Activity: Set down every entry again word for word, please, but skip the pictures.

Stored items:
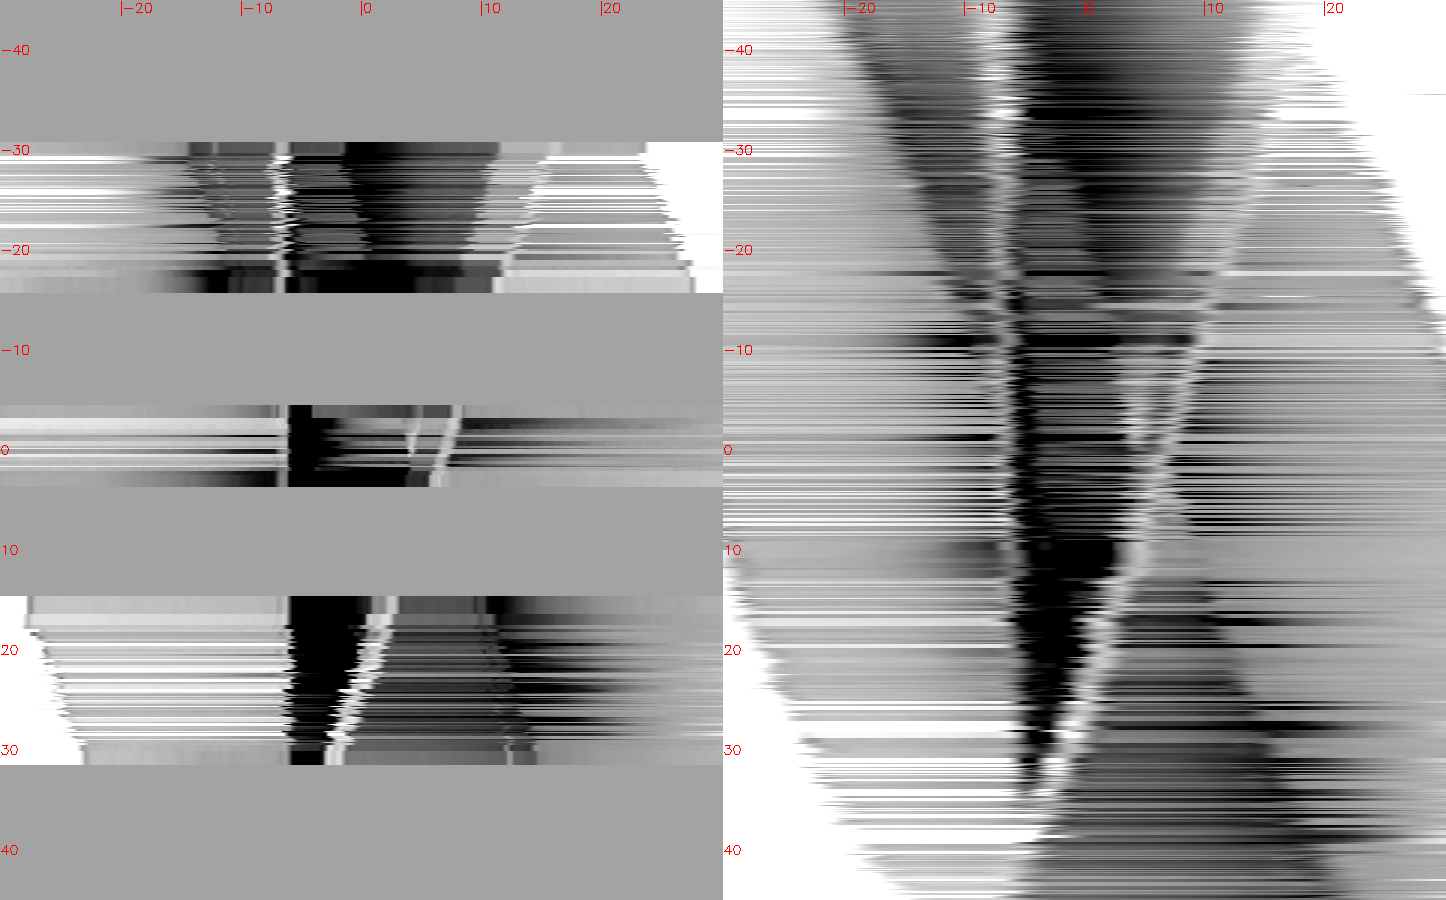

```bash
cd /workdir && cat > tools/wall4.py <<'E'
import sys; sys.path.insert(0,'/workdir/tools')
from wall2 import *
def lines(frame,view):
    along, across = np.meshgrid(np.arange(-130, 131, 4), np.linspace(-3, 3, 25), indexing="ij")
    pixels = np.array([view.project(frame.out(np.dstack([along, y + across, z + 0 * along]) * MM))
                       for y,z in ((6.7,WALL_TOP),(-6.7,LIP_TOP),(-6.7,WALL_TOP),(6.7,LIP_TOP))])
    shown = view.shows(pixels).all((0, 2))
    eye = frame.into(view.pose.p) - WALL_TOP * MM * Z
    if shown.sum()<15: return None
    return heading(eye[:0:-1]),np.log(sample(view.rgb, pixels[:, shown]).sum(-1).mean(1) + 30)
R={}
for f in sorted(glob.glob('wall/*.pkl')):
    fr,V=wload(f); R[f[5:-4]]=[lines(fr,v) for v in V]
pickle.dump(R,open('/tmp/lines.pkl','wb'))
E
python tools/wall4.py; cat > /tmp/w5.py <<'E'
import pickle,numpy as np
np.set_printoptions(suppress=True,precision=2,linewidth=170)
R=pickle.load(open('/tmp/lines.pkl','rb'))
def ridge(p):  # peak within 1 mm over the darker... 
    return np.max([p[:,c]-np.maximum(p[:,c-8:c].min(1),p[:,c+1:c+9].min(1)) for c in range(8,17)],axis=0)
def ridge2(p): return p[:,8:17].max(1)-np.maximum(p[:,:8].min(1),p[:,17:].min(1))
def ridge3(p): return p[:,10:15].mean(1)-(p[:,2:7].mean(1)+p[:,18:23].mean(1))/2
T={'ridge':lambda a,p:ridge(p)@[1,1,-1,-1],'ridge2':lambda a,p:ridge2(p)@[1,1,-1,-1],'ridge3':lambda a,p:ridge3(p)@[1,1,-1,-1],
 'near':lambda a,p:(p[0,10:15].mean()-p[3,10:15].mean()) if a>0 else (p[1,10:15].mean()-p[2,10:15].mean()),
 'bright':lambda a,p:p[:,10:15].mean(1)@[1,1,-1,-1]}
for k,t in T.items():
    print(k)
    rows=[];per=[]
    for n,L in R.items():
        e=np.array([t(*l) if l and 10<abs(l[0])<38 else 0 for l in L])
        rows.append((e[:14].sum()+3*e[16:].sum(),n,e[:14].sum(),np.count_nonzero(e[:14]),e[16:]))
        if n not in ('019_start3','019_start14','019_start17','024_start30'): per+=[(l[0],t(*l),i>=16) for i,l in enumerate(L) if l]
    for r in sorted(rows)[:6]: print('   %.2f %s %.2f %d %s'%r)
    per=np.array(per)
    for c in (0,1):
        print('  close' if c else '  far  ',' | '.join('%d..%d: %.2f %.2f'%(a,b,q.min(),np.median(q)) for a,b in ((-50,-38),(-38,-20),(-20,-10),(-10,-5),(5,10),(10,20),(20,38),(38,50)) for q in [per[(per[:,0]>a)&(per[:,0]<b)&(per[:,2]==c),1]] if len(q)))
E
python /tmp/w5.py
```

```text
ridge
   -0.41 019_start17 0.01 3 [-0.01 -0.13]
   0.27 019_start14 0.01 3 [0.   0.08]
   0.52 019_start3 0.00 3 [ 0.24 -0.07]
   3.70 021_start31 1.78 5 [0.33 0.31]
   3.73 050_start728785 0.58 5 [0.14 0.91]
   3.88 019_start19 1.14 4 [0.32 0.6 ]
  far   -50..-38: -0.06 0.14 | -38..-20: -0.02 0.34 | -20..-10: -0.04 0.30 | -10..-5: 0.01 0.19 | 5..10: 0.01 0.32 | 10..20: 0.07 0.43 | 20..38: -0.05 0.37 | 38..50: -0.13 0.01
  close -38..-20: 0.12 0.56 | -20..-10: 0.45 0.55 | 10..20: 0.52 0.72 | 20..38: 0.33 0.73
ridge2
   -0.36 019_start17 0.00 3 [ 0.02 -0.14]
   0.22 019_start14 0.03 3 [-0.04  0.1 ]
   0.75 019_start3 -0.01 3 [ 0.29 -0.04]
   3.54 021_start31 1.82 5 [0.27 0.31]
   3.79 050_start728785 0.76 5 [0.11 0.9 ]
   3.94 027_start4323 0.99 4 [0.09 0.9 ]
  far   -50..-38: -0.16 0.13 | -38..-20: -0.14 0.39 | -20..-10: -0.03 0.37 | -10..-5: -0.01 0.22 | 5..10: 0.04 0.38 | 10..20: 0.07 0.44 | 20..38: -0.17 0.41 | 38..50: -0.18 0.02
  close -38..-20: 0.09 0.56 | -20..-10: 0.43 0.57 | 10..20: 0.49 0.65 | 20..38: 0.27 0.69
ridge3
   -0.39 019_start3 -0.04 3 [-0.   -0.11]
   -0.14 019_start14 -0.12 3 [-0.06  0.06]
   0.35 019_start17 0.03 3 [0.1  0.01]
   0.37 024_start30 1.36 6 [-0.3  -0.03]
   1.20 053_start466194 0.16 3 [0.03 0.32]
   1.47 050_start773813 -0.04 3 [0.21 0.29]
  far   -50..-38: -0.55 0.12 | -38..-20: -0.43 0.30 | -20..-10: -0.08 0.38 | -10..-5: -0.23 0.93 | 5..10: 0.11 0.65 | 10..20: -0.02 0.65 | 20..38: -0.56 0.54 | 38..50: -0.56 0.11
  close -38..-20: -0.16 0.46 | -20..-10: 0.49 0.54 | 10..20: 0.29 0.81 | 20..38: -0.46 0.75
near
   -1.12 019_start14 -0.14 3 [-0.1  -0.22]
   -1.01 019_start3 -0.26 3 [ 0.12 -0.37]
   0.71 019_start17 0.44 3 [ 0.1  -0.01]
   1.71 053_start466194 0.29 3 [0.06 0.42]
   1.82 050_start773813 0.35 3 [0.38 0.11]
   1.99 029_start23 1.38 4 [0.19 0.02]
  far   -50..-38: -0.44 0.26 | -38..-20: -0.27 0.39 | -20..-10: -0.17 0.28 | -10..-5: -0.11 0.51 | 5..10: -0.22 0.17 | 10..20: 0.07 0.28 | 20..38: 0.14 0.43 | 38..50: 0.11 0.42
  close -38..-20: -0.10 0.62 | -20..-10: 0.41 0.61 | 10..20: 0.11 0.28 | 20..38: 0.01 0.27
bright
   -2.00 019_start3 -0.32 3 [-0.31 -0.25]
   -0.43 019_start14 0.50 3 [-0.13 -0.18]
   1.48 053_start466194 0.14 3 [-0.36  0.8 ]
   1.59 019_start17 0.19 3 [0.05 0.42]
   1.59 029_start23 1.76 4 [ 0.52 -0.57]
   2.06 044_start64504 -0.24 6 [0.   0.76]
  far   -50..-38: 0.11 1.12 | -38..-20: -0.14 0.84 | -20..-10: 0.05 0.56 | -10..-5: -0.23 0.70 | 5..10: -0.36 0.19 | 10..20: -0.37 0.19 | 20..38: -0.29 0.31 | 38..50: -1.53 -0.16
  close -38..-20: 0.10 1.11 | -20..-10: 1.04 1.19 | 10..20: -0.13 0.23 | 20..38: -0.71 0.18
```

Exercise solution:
```bash
cd /workdir && cat > tools/wall4.py <<'E'
import sys; sys.path.insert(0,'/workdir/tools')
from wall2 import *
def lines(frame,view):
    along, across = np.meshgrid(np.arange(-130, 131, 4), np.linspace(-3, 3, 25), indexing="ij")
    pixels = np.array([view.project(frame.out(np.dstack([along, y + across, z + 0 * along]) * MM))
                       for y,z in ((6.7,WALL_TOP),(-6.7,LIP_TOP),(-6.7,WALL_TOP),(6.7,LIP_TOP))])
    shown = view.shows(pixels).all((0, 2))
    eye = frame.into(view.pose.p) - WALL_TOP * MM * Z
    if shown.sum()<15: return None
    return heading(eye[:0:-1]),np.log(sample(view.rgb, pixels[:, shown]).sum(-1).mean(1) + 30)
R={}
for f in sorted(glob.glob('wall/*.pkl')):
    fr,V=wload(f); R[f[5:-4]]=[lines(fr,v) for v in V]
pickle.dump(R,open('/tmp/lines.pkl','wb'))
E
python tools/wall4.py; cat > /tmp/w5.py <<'E'
import pickle,numpy as np
np.set_printoptions(suppress=True,precision=2,linewidth=170)
R=pickle.load(open('/tmp/lines.pkl','rb'))
def ridge(p):  # peak within 1 mm over the darker... 
    return np.max([p[:,c]-np.maximum(p[:,c-8:c].min(1),p[:,c+1:c+9].min(1)) for c in range(8,17)],axis=0)
def ridge2(p): return p[:,8:17].max(1)-np.maximum(p[:,:8].min(1),p[:,17:].min(1))
def ridge3(p): return p[:,10:15].mean(1)-(p[:,2:7].mean(1)+p[:,18:23].mean(1))/2
T={'ridge':lambda a,p:ridge(p)@[1,1,-1,-1],'ridge2':lambda a,p:ridge2(p)@[1,1,-1,-1],'ridge3':lambda a,p:ridge3(p)@[1,1,-1,-1],
 'near':lambda a,p:(p[0,10:15].mean()-p[3,10:15].mean()) if a>0 else (p[1,10:15].mean()-p[2,10:15].mean()),
 'bright':lambda a,p:p[:,10:15].mean(1)@[1,1,-1,-1]}
for k,t in T.items():
    print(k)
    rows=[];per=[]
    for n,L in R.items():
        e=np.array([t(*l) if l and 10<abs(l[0])<38 else 0 for l in L])
        rows.append((e[:14].sum()+3*e[16:].sum(),n,e[:14].sum(),np.count_nonzero(e[:14]),e[16:]))
        if n not in ('019_start3','019_start14','019_start17','024_start30'): per+=[(l[0],t(*l),i>=16) for i,l in enumerate(L) if l]
    for r in sorted(rows)[:6]: print('   %.2f %s %.2f %d %s'%r)
    per=np.array(per)
    for c in (0,1):
        print('  close' if c else '  far  ',' | '.join('%d..%d: %.2f %.2f'%(a,b,q.min(),np.median(q)) for a,b in ((-50,-38),(-38,-20),(-20,-10),(-10,-5),(5,10),(10,20),(20,38),(38,50)) for q in [per[(per[:,0]>a)&(per[:,0]<b)&(per[:,2]==c),1]] if len(q)))
E
python /tmp/w5.py
```

```text
ridge
   -0.41 019_start17 0.01 3 [-0.01 -0.13]
   0.27 019_start14 0.01 3 [0.   0.08]
   0.52 019_start3 0.00 3 [ 0.24 -0.07]
   3.70 021_start31 1.78 5 [0.33 0.31]
   3.73 050_start728785 0.58 5 [0.14 0.91]
   3.88 019_start19 1.14 4 [0.32 0.6 ]
  far   -50..-38: -0.06 0.14 | -38..-20: -0.02 0.34 | -20..-10: -0.04 0.30 | -10..-5: 0.01 0.19 | 5..10: 0.01 0.32 | 10..20: 0.07 0.43 | 20..38: -0.05 0.37 | 38..50: -0.13 0.01
  close -38..-20: 0.12 0.56 | -20..-10: 0.45 0.55 | 10..20: 0.52 0.72 | 20..38: 0.33 0.73
ridge2
   -0.36 019_start17 0.00 3 [ 0.02 -0.14]
   0.22 019_start14 0.03 3 [-0.04  0.1 ]
   0.75 019_start3 -0.01 3 [ 0.29 -0.04]
   3.54 021_start31 1.82 5 [0.27 0.31]
   3.79 050_start728785 0.76 5 [0.11 0.9 ]
   3.94 027_start4323 0.99 4 [0.09 0.9 ]
  far   -50..-38: -0.16 0.13 | -38..-20: -0.14 0.39 | -20..-10: -0.03 0.37 | -10..-5: -0.01 0.22 | 5..10: 0.04 0.38 | 10..20: 0.07 0.44 | 20..38: -0.17 0.41 | 38..50: -0.18 0.02
  close -38..-20: 0.09 0.56 | -20..-10: 0.43 0.57 | 10..20: 0.49 0.65 | 20..38: 0.27 0.69
ridge3
   -0.39 019_start3 -0.04 3 [-0.   -0.11]
   -0.14 019_start14 -0.12 3 [-0.06  0.06]
   0.35 019_start17 0.03 3 [0.1  0.01]
   0.37 024_start30 1.36 6 [-0.3  -0.03]
   1.20 053_start466194 0.16 3 [0.03 0.32]
   1.47 050_start773813 -0.04 3 [0.21 0.29]
  far   -50..-38: -0.55 0.12 | -38..-20: -0.43 0.30 | -20..-10: -0.08 0.38 | -10..-5: -0.23 0.93 | 5..10: 0.11 0.65 | 10..20: -0.02 0.65 | 20..38: -0.56 0.54 | 38..50: -0.56 0.11
  close -38..-20: -0.16 0.46 | -20..-10: 0.49 0.54 | 10..20: 0.29 0.81 | 20..38: -0.46 0.75
near
   -1.12 019_start14 -0.14 3 [-0.1  -0.22]
   -1.01 019_start3 -0.26 3 [ 0.12 -0.37]
   0.71 019_start17 0.44 3 [ 0.1  -0.01]
   1.71 053_start466194 0.29 3 [0.06 0.42]
   1.82 050_start773813 0.35 3 [0.38 0.11]
   1.99 029_start23 1.38 4 [0.19 0.02]
  far   -50..-38: -0.44 0.26 | -38..-20: -0.27 0.39 | -20..-10: -0.17 0.28 | -10..-5: -0.11 0.51 | 5..10: -0.22 0.17 | 10..20: 0.07 0.28 | 20..38: 0.14 0.43 | 38..50: 0.11 0.42
  close -38..-20: -0.10 0.62 | -20..-10: 0.41 0.61 | 10..20: 0.11 0.28 | 20..38: 0.01 0.27
bright
   -2.00 019_start3 -0.32 3 [-0.31 -0.25]
   -0.43 019_start14 0.50 3 [-0.13 -0.18]
   1.48 053_start466194 0.14 3 [-0.36  0.8 ]
   1.59 019_start17 0.19 3 [0.05 0.42]
   1.59 029_start23 1.76 4 [ 0.52 -0.57]
   2.06 044_start64504 -0.24 6 [0.   0.76]
  far   -50..-38: 0.11 1.12 | -38..-20: -0.14 0.84 | -20..-10: 0.05 0.56 | -10..-5: -0.23 0.70 | 5..10: -0.36 0.19 | 10..20: -0.37 0.19 | 20..38: -0.29 0.31 | 38..50: -1.53 -0.16
  close -38..-20: 0.10 1.11 | -20..-10: 1.04 1.19 | 10..20: -0.13 0.23 | 20..38: -0.71 0.18
```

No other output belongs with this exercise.